Earlier, upstairs in the BDA theatre, where a long row of poinsettia plants lines the base of the raised stage, Tiechun was making progress on Ghost Money. The name, as I understand it, has something to do with the notion of burning money so that deceased relatives and friends will have a rich afterlife. It was no doubt useful for Techun to see his work outside the studio, in a larger and more theatrical space. A good deal of his attention went towards the boy in the blue shirt, as I identified him yesterday. This kid’s got a reckless, tumbling insouciance that can be disarming, but that may also give Tiechun pause. Hence the extra attention. There’s a bit in the dance where he’s downstage and has to raise and grab his legs a few times, do a spin that eventually sees his arms flung behind him and then segue into a jump that ends in a hand-on-knees squat. The boy is sort of a a cross between a colt and a puppy.
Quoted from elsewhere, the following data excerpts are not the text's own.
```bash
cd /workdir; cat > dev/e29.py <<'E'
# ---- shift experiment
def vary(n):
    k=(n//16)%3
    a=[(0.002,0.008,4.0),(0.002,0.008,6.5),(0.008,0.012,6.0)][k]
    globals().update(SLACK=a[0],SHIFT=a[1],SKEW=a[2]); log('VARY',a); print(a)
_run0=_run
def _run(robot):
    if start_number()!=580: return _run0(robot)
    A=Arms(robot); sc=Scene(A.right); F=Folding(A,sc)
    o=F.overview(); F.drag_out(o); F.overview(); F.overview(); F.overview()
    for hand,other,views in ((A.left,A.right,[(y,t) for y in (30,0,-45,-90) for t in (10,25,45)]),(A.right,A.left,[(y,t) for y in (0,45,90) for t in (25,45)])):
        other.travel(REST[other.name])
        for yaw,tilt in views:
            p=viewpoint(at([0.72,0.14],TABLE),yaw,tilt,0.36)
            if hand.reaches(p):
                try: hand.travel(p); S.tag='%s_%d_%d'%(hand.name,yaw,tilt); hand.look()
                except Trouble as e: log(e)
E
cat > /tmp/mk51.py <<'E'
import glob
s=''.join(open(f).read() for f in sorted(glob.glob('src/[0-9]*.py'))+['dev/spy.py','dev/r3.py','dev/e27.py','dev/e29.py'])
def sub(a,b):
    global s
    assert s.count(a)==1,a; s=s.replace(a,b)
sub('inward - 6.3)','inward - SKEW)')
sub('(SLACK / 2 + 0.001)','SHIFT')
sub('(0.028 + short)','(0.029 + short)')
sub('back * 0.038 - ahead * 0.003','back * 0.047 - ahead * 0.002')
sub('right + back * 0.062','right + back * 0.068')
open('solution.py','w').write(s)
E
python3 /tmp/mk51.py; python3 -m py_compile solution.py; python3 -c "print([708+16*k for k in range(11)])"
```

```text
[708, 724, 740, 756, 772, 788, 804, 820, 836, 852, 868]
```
He has a facility, and he tries hard, but stopping on a dime every time is not necessarily his forte. Still, I enjoyed seeing him pirouette several times yesterday, just for himself I think; he finally got it right, with no wobbles, finishing with his fingers in V for victory signs. Today he eventually managed what Tiechun needs, at least once, and presumably will do so again.

I ended the day with a dusky walk through Zizhuyuan, or Black Bamboo, Park. One of the entrances is just across the street from BDA. The park has something like three lakes, two islets and two rivers running through it. There was a half-moon tonight, and bats dancing beneath the willows. I wonder, given its proximity to BDA, how many dance people follow its paths while clearing their heads about their various lessons or projects.